12La situation du Jardin Public est donc bien loin de préoccupations théâtrales, mais en 1793, lorsque Roché conçoit son plan, les mentalités et les réglementations ont changé, et dans les jardins privés comme publics, « on bascule du jardin, verger, potager au jardin de plaisance »5. À la veille de la Révolution, tantôt abandonné aux malfrats ou aux prostituées, tantôt exploité comme lieu de rassemblement politique, le jardin est en période de transition. L’espace est alors propice aux rêveries et le projet de Roché est annonciateur de la destination que prendra le jardin au siècle suivant : un lieu de grands croisements, grandiose et éclatant, dédié aux loisirs, aux plaisirs, à la détente. Des usages qui s’inscrivent directement dans le prolongement du quartier Tourny, où l’activité théâtrale est particulièrement prolifique depuis de nombreuses années.
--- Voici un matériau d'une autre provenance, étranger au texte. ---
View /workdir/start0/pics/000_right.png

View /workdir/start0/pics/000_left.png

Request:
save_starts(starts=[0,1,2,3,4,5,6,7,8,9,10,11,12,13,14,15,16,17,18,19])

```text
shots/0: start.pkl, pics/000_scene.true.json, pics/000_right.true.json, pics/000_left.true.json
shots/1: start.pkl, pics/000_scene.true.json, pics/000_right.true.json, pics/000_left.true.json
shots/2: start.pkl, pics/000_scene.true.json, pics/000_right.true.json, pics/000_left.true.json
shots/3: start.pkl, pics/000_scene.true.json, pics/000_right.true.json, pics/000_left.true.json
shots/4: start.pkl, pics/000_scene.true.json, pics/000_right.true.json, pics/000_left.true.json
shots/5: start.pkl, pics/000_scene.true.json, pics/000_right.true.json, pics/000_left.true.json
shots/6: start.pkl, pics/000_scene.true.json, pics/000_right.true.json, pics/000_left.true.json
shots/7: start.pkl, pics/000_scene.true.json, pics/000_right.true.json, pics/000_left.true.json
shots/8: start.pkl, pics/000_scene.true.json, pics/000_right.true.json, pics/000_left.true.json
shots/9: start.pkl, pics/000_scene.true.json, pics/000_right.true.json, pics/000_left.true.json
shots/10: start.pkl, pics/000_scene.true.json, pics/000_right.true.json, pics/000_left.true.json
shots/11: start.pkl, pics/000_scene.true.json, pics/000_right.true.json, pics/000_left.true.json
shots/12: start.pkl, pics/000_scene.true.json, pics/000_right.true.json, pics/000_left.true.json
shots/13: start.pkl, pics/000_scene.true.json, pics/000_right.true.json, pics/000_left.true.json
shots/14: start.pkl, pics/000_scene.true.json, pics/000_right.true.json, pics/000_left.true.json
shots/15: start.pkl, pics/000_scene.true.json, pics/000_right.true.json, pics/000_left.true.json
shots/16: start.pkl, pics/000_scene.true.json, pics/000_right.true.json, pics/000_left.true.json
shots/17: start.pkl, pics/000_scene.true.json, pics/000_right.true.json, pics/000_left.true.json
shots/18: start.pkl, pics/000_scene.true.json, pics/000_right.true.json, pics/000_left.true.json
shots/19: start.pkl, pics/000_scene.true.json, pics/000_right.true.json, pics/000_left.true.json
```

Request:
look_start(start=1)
Ce plan présente l’avantage d’être doté d’une échelle et de plusieurs mesures, mais sa véritable originalité réside dans de petits dessins, crayonnés sur la droite et en bas du document. Certains, à peine visibles à l’œil nu, semblent avoir été ajoutés en brouillons ; on y voit, là encore, un schéma de la salle vue du dessus, mais aussi une vue en perspective de la scène depuis la salle, et d’autres griffonnages non-identifiables. Ces ajouts permettent, à partir d’un seul document, de visualiser plus clairement les idées de l’architecte. Enfin, le dessin le plus travaillé (à l’aquarelle semble-t-il, avec quelques ombres, voir fig. 4) est une représentation de la façade du bâtiment vue de l’extérieur, avec son « Grand Péristyle à couvert » et une série de dix colonnes. Par un rapport d’échelle, il est possible d’estimer l’élévation totale du bâtiment à environ 70 mètres de haut.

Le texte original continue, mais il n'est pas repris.